The Hearth wasn’t that big, so they were already walking to the little playground with brightly colored plastic playthings on a well-tended grassy yard next to a larger, pre-fabricated structure lined with solar panels.
“Everything’s solar,” she said.
“Waste not, want not,” Hank said.
“My Oma said that.”
“Sounds like a wise woman.”
Elaine didn’t say that her Oma was a bitter old woman whose abuse had shackled her father was decades of crippling self-loathing and who had almost done the same to Elaine, until Elaine’s mother had put her foot down and driven the hag from their lives. “She was something,” Elaine said.
Inside, it was spacious and clean. It had the bright, primary colors look of every day care everywhere. There were about twenty children sitting in a circle. There weren’t any adults in the circle, but off to the side, watching intently. Each one of them had a pile of glass beads in a bowl. The children were looking at each other intensely. There was also a group of supplies, each one with a numerical value assigned to it.

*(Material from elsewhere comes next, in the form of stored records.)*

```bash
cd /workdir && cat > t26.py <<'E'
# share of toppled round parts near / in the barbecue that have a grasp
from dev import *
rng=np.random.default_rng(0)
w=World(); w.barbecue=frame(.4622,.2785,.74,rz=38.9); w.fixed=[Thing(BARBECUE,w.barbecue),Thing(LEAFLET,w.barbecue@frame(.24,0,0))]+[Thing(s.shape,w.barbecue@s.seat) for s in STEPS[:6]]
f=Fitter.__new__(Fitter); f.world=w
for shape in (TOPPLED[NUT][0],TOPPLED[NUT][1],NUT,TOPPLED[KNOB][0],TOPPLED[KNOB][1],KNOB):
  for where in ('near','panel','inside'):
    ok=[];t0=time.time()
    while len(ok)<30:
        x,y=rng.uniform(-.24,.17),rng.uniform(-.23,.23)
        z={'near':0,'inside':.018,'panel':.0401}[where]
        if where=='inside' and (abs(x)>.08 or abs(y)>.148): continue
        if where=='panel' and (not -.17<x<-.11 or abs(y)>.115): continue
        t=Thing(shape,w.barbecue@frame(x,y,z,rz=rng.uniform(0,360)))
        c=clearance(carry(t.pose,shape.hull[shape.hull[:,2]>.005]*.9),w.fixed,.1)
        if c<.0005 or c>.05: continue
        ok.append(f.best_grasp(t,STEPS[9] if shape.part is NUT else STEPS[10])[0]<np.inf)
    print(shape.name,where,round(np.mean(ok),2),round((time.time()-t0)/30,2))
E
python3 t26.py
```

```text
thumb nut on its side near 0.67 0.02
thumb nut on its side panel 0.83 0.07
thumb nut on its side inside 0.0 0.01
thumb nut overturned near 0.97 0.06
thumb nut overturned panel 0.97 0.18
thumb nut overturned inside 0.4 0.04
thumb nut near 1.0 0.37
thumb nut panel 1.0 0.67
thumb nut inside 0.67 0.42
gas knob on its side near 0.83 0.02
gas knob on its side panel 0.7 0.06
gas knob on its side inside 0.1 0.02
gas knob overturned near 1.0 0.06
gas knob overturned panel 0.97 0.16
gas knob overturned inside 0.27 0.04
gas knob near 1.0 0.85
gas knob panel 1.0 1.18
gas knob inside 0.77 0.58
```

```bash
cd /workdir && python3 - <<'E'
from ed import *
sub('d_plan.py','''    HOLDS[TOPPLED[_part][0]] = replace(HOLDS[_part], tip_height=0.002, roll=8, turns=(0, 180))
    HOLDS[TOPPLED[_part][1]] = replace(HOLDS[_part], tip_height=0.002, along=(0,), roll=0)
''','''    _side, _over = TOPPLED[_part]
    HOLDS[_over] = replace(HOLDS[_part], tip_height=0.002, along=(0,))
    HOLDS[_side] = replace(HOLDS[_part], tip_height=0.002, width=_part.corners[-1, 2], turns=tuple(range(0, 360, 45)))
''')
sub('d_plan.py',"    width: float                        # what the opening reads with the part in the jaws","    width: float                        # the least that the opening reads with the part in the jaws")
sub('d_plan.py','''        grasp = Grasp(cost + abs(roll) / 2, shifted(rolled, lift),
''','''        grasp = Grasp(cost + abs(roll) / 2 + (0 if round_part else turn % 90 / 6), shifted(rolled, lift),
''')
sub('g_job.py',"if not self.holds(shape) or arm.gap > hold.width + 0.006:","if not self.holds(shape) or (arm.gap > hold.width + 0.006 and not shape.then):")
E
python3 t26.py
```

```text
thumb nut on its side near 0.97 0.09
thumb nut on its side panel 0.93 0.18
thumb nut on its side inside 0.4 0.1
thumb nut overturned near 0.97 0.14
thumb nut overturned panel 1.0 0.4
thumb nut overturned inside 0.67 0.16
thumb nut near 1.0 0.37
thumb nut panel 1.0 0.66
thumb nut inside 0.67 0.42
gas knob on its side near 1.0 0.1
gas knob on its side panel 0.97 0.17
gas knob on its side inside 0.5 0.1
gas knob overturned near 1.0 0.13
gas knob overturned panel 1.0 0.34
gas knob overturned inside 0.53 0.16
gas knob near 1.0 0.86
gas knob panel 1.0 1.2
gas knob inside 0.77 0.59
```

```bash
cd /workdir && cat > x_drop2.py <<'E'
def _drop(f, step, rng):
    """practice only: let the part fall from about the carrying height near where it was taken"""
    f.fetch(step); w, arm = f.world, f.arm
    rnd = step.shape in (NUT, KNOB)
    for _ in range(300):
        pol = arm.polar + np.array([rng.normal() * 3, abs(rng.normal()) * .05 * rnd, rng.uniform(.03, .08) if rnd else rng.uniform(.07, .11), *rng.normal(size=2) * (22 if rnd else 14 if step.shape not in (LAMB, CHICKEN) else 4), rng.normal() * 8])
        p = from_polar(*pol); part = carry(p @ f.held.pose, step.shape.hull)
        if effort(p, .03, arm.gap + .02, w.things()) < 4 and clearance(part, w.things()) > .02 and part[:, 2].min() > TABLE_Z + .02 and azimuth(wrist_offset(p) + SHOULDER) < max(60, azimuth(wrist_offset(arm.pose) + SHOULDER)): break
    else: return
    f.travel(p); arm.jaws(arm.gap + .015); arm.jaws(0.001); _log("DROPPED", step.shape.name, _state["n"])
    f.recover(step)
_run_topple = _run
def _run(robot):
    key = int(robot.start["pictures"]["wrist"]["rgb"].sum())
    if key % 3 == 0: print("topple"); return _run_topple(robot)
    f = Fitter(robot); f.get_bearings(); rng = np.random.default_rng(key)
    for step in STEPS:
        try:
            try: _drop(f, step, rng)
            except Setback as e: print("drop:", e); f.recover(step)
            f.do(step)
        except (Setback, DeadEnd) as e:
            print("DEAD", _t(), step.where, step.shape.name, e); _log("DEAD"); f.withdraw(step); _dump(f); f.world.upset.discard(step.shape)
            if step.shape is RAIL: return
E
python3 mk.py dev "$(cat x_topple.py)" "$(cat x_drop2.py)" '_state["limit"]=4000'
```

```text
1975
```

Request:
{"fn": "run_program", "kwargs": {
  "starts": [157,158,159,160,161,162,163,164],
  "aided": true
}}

Elaine whispered to Hank, “I dunno what’s going on here.”
Hank took Elaine over to a well-dressed woman of about sixty. She didn’t have the look of someone who’d been hard-used by the world. A church member, then.
Hank said, “Jemma, this is Elaine, from the Register. She’s here to talk about the good work you’re doing with the kids.”
More handshaking, and Elaine said, “I don’t know this game.”
“It’s Goats and Sheep. They’re trying to build a tower, high and strong, but to do it, they’ve got to work together to gather supplies using their beads. But the winner is the person who collects the most beads. Every turn, a player has to do something, though, or they lose a bead. If the tower gets higher, they get beads depending on how high it gets, but you need a good foundation.”
Elaine’s brows came together.
The kid whose turn it was said, “This is stupid!” He folded his arms across his chest. “This is a stupid game!”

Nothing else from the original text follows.